A very important point to be made (with the foreign anglicist in mind) is that the EWU is “the langu­age we speak wit h”-to be kept distinct from the languages (the registers or styles) the anglicist must know how to speak about, for there is nothing in English literary tradition that he is not expected to be able to understand, appreciate, and enjoy. He must begin by making quite sure he can use the EWU both in speech and writing to the best advantage. But even in his “active”, his own oral and written speech, he should always hope to rise above it and acquire, later on, individual refinements of style.

To reiterate: the technical student often stops at RE (Restricted English). For him the EWU level of "performance" is the utmost achievement. For the foreign anglicist it is the lowest rung on the ladder. But he will not be able to place his foot firmly even on this unless he clearly understands the difference between “the English he speaks with” and “the English he speaks about” from the very beginning.

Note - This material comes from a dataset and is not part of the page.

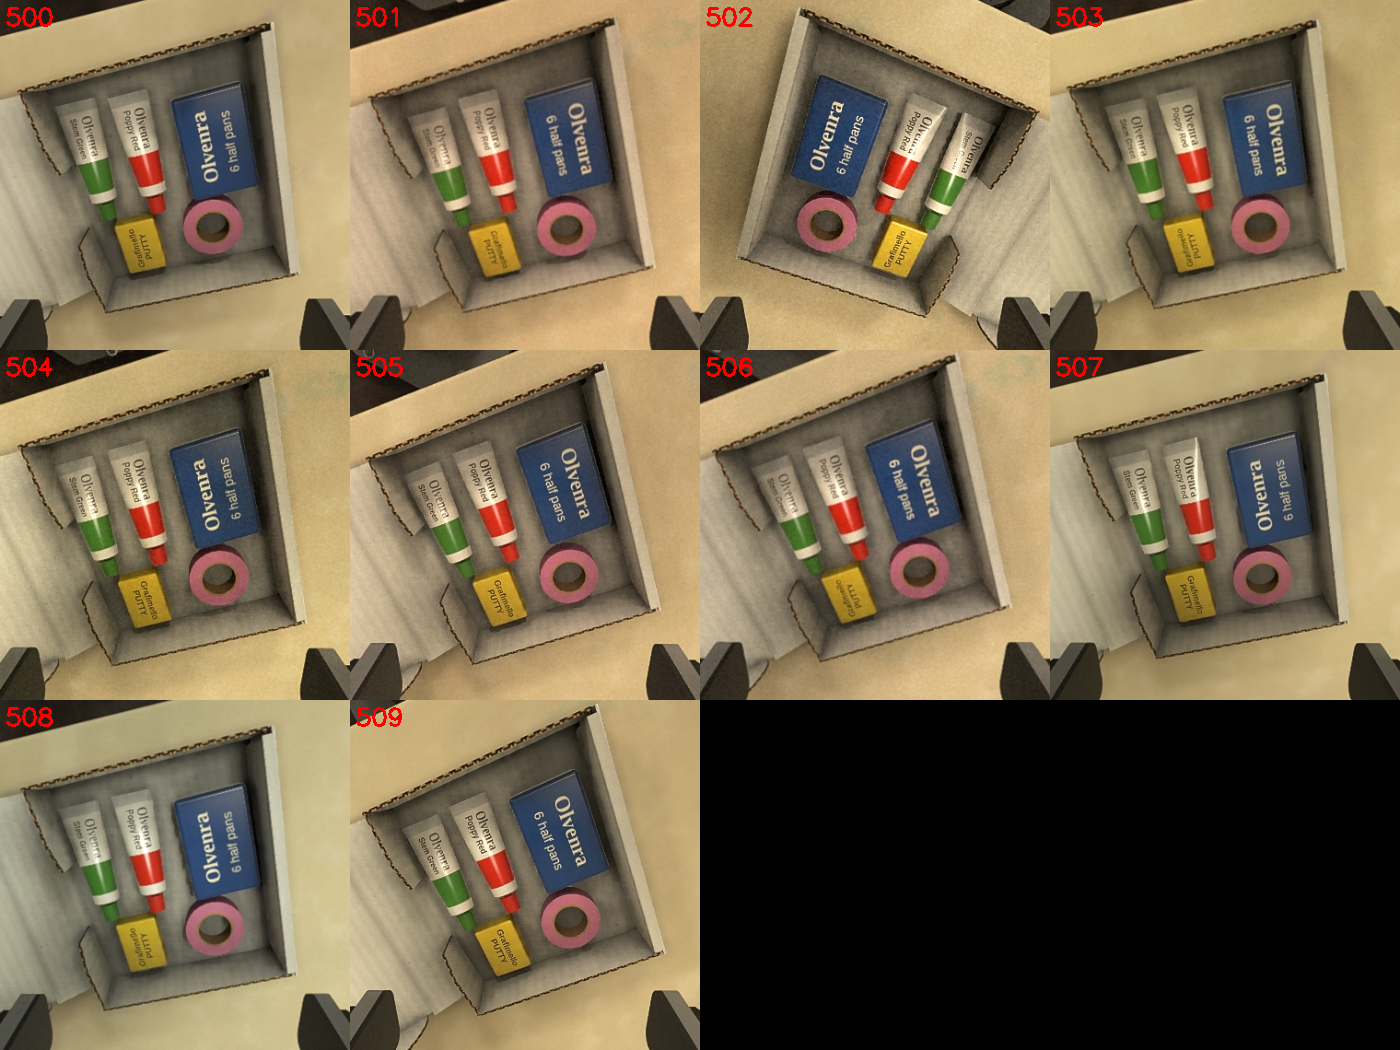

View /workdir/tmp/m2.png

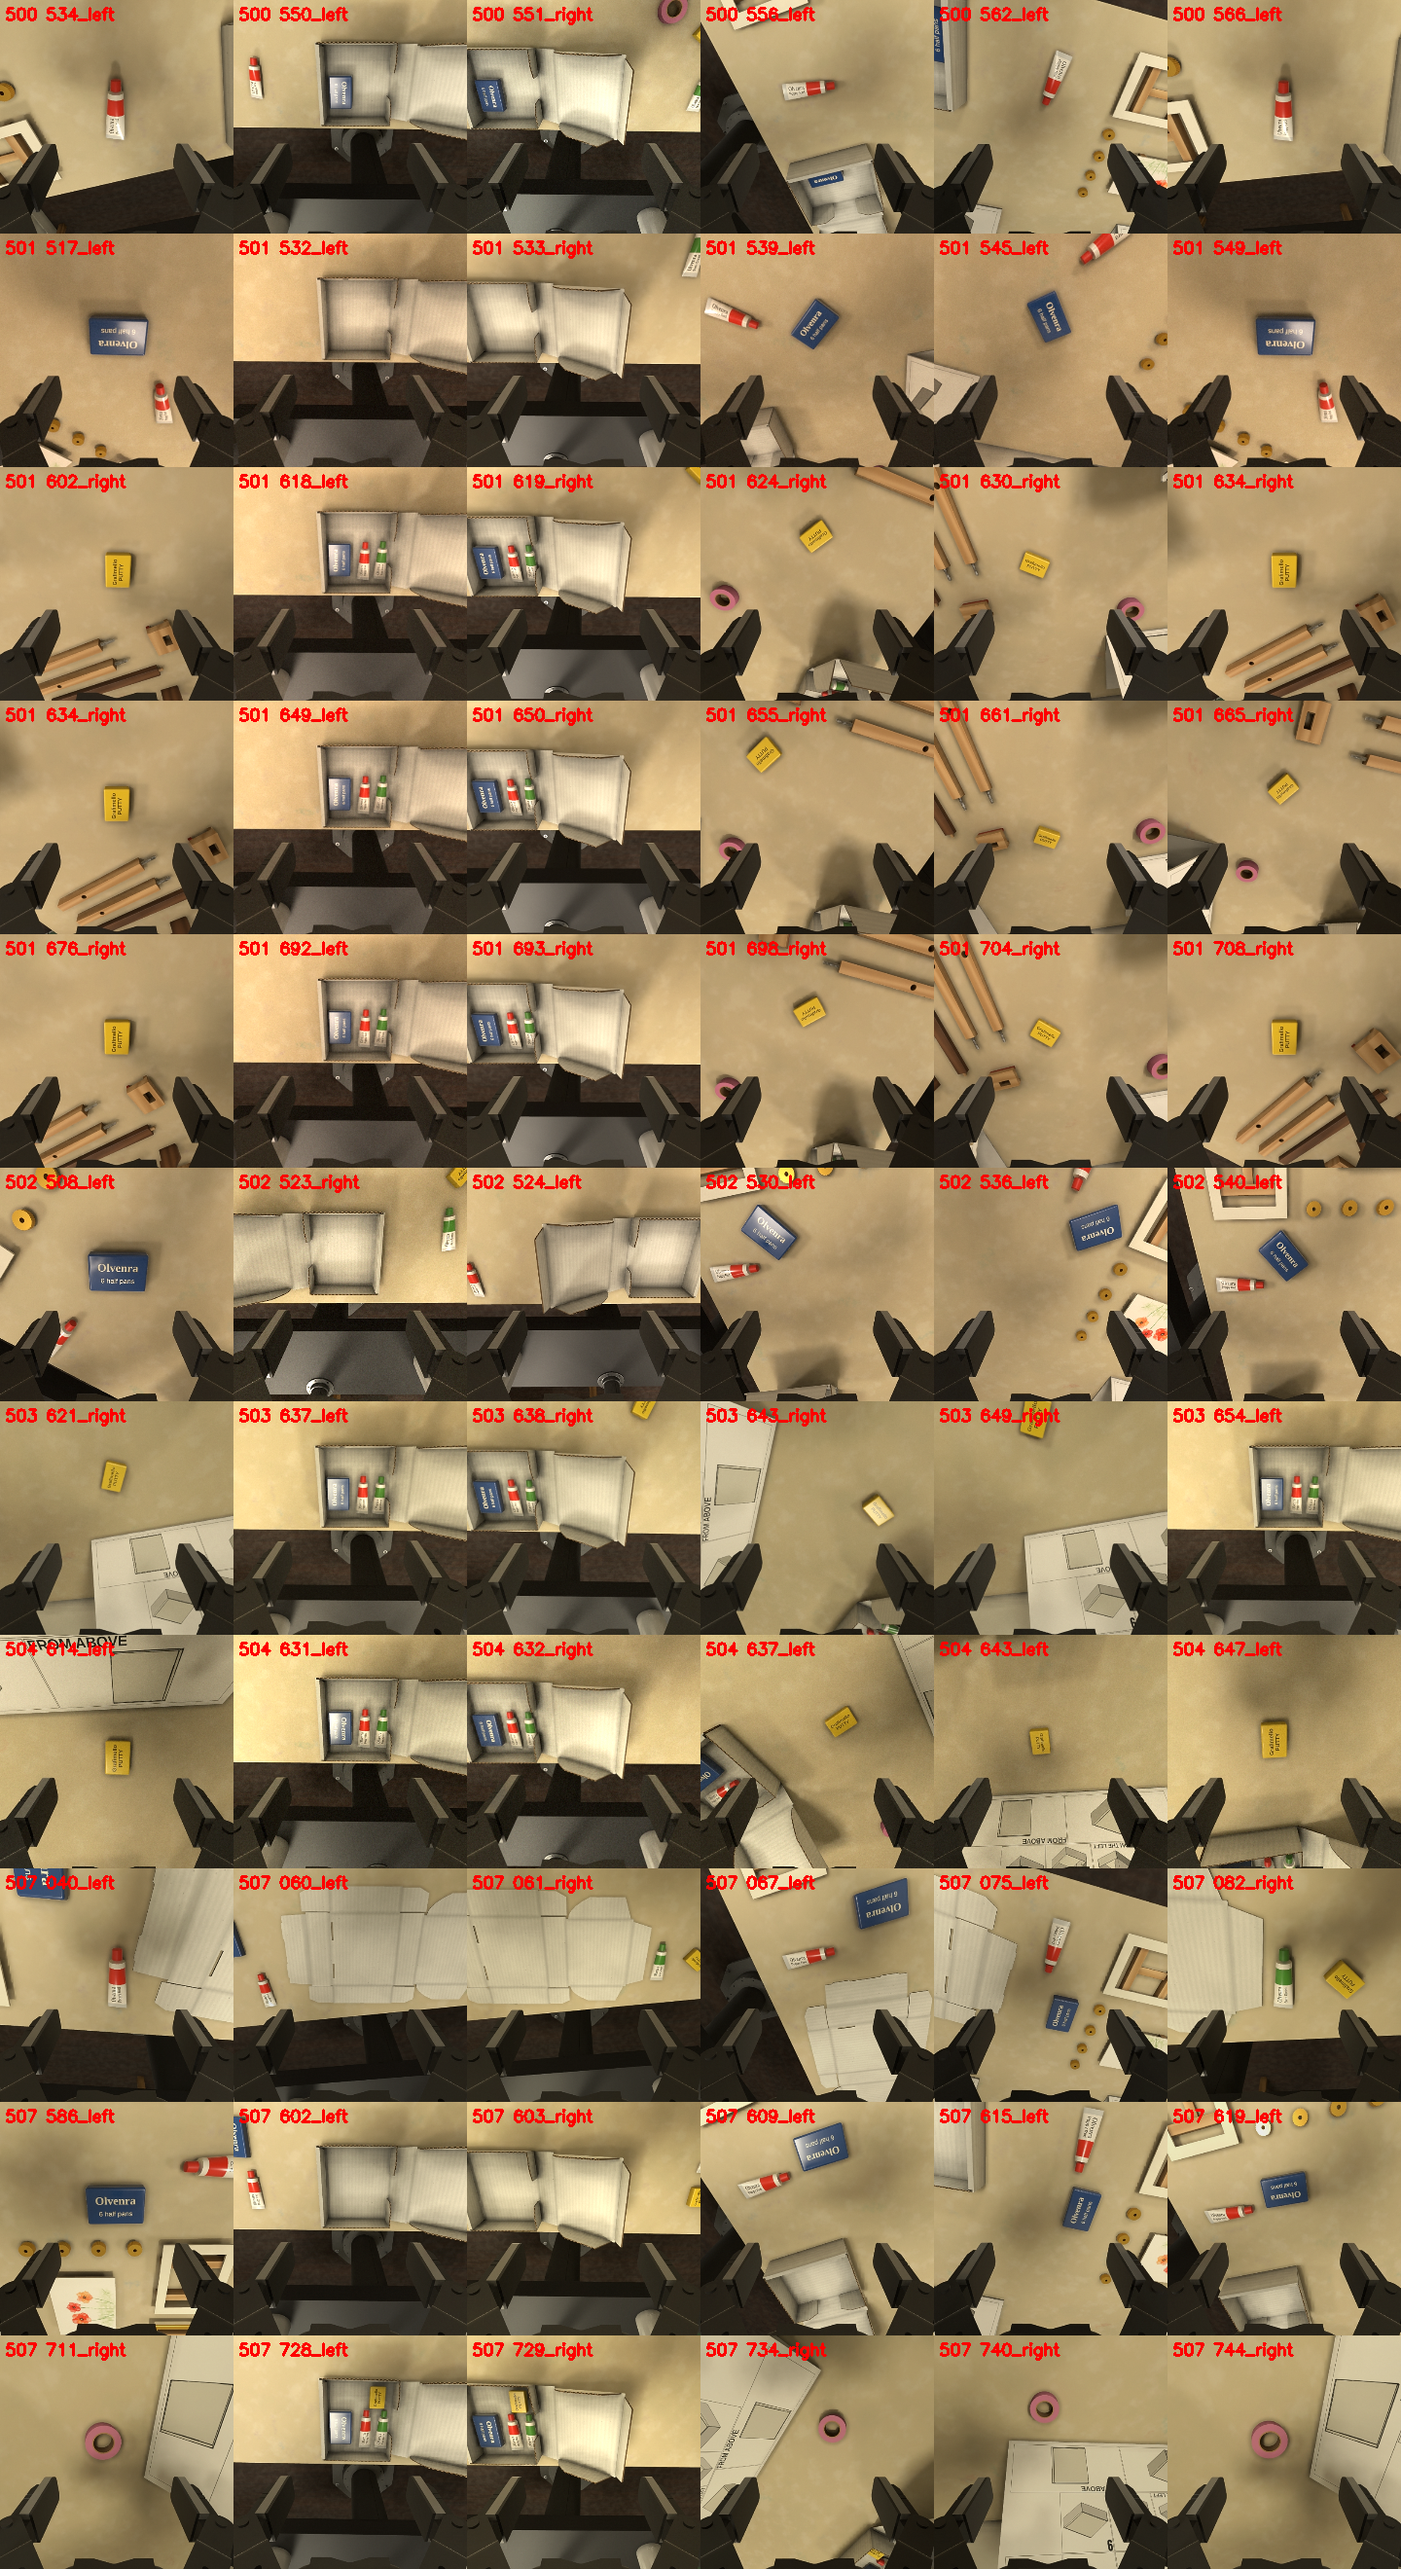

Although in all linguistic description it is traditional to begin with the sounds, we shall have very little to say on the subject. In this book we are concerned with the choice and arrangement (or is it “dispo­sition”?) of words - not with the more abstract rules of Syntax or variations in Morphology, and certainly not with the different kinds of sounds different native speakers of English naturally produce.

As far as grammar is concerned, the rules are few and easily accessible: the grammar of even the most difficult language can be fully mastered in no more than six months, according to Henry Sweet, whereas it takes a lifetime to become proficient in the choice and arrangement of words.

 

For pronunciation-we could do no better than refer the reader to Dr. R. A. Close: RP (Received Pronuncia­tion) is the pronunciation we use and teach because "... it has become, and is being, adopted by an in­creasingly large number of people for whom English is a mother tongue and even for whom it is a second language; because RP is so widely useful, and because it has been so thoroughly described and standardized, it is a very suitable dialect to choose for the purpose of teaching the language".

If we were now to return to Sweet's original il­lustration of the problem, we could easily assume that all we need is doing away with “translationese”-in spite of the fact that for years people had been led to believe that “formal” translation was the only possible approach to foreign language acquisition. As a result “translationese”-“… a banal and artificial form of lan­guage”, which “... fails utterly to do justice to the rich resources of the receptor language” had come into being. To combat the tendency, the translators had to be taught the “dynamic” approach. Unless one learns to translate “dynamically”, one fails to do justice to the rich resources of the receptor language. In this manual we are not concerned with fiction or imaginative writing; our practical problem is scien­tific English in the broadest sense of the word that is, the English we use when we lecture, write books and articles, take part in international conferences, etc. In all those activities we use English cross-culturally: speaking English (instead of using our own language) is something unnatural, something that requires a spe­cial effort, it is an exercise in meaning equivalence across cultures.